February 05, 2017

Power Domain Crossings

With all the fuss about low power designs, the implementation of multiple power domains has gained significant traction in the past decade and they still play a critical role in designing the chips which are less power hungry. The use-cases have become more complicated and keeping up with the pace, the implementation techniques have become even more intricate! 

In this post I intend to talk about the motivation for power domains, draw a distinction between two commonly confused terms- the power domain and the voltage area, and some basics which can help the newbies lay a foundation of what to expect while implementing such designs.

As we've already discussed, the basic intention to create multiple power domains is to reduce the power consumption. But how does it help? Let's take a look. Let's say your design has three IPs- Alpha, Beta and Gamma. The Alpha IP is the heart of the design and it's basically the computation engine- think of something like the ALU or the Execution Unit. Beta IP does house-keeping jobs, mostly in the support role. While Gamma IP does all the "dirty"stuff- think of something like analog IPs like the Power Management Unit. Now, one important thing to appreciate here is that these three IPs serve different purposes, at different times with a distinct level of significance. 

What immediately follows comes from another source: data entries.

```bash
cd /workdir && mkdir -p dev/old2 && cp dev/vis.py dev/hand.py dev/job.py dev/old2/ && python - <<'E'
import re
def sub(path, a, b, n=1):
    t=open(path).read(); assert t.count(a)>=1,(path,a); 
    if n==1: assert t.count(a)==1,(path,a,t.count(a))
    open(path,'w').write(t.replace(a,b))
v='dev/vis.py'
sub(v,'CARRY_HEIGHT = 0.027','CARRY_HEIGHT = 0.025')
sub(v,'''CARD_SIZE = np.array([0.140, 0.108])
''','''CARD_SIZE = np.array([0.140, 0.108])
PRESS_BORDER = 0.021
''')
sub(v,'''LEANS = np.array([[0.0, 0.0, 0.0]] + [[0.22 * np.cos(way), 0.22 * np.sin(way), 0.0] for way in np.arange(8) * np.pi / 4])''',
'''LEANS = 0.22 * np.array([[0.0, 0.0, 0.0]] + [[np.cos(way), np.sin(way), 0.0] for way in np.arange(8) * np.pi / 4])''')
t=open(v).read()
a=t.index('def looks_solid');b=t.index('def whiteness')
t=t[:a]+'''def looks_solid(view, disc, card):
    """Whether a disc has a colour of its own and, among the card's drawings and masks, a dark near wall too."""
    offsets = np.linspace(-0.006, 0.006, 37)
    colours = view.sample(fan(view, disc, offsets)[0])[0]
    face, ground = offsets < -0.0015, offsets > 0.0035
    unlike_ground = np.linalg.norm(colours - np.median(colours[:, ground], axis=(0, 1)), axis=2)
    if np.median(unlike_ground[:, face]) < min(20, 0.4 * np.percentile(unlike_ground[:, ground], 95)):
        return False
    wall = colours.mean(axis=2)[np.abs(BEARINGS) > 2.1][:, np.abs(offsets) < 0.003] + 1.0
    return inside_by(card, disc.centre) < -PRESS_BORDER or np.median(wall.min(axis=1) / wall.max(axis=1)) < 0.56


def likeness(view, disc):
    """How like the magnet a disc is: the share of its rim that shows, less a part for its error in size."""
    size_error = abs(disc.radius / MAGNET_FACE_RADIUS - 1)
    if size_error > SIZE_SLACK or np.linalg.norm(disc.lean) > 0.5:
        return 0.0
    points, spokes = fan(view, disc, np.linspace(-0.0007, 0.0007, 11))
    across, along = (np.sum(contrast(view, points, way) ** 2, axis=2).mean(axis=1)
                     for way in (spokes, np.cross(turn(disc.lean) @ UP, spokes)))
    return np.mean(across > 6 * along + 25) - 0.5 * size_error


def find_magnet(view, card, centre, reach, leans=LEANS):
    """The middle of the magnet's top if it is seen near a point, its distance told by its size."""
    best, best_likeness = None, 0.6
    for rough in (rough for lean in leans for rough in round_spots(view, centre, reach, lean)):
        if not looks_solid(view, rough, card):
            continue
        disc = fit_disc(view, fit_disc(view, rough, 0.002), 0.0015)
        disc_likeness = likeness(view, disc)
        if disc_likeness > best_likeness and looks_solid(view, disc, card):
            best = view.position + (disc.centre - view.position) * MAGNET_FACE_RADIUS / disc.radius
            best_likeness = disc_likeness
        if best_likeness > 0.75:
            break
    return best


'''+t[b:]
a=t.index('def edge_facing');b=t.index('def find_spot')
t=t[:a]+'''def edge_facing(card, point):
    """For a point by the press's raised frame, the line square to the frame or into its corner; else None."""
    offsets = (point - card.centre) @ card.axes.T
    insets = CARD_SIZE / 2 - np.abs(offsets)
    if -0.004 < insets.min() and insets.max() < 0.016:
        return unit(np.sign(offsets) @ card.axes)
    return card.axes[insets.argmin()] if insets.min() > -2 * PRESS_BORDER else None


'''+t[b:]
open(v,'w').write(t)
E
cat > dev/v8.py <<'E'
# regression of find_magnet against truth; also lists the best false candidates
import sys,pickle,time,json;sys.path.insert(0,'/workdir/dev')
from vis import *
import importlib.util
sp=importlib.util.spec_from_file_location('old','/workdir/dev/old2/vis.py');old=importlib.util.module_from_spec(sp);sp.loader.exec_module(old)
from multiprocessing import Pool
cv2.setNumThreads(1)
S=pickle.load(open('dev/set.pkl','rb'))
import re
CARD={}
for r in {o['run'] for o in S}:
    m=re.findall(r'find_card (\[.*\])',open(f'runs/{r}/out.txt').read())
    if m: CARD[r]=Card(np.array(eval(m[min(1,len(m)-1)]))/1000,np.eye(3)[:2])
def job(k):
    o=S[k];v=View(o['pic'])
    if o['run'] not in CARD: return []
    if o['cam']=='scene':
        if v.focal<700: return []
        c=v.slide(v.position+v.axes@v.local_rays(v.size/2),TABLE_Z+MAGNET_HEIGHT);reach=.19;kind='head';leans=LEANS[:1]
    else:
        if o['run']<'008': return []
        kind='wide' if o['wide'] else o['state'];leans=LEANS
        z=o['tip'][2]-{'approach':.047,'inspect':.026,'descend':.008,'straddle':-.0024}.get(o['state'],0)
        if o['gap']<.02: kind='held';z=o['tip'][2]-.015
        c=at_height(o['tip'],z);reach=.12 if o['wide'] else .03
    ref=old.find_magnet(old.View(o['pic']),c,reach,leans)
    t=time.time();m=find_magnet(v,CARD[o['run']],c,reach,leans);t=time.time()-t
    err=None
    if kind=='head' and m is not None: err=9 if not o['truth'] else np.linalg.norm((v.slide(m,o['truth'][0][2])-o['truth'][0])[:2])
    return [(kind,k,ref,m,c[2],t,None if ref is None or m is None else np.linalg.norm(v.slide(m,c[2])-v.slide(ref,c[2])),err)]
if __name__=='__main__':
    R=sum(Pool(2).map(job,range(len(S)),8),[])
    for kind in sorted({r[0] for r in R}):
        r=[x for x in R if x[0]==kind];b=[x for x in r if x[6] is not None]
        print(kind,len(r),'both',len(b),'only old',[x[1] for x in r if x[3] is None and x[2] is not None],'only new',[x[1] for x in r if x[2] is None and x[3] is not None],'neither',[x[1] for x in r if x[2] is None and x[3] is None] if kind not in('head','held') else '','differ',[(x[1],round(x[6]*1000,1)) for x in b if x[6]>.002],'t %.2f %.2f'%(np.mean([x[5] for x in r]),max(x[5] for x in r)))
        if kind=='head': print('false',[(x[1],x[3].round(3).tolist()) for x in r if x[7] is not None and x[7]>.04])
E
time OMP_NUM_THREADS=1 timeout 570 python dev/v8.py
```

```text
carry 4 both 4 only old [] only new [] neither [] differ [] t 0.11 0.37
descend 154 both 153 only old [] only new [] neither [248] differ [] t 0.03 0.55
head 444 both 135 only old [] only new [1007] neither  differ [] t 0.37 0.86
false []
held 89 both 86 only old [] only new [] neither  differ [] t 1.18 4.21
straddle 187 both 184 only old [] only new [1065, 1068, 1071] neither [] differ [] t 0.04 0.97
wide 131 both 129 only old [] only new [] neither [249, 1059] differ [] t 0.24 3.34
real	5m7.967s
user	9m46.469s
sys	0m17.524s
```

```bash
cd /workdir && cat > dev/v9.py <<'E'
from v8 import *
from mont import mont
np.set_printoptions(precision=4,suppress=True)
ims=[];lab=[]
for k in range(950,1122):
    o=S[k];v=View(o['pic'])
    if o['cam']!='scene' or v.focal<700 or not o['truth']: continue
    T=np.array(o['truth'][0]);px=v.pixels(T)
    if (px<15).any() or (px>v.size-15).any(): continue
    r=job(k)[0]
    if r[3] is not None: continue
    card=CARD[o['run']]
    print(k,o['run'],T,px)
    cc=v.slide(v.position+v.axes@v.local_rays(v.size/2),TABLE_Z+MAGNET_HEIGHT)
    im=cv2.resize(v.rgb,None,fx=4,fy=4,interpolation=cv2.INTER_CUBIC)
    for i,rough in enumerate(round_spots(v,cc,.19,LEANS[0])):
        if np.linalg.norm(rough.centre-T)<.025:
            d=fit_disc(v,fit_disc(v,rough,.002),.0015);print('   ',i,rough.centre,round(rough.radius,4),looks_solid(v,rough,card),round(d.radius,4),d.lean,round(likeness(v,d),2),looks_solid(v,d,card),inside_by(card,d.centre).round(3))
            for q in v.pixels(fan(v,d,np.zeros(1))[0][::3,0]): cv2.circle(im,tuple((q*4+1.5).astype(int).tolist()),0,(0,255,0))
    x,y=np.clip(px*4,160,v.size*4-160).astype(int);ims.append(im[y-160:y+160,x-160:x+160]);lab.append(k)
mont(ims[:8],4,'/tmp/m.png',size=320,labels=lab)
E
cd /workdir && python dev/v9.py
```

Let's dig a little bit deeper into this. Aplha IP does the most important task, it is critical for performance and therefore should run at the highest possible clock frequencies and therefore burns a significant chunk of the overall power consumption. Beta IP is not needed that often, and neither does any critical work, nor does it all the time! Gamma IP does the significant task of managing the power supplies and therefore needs to be always-on!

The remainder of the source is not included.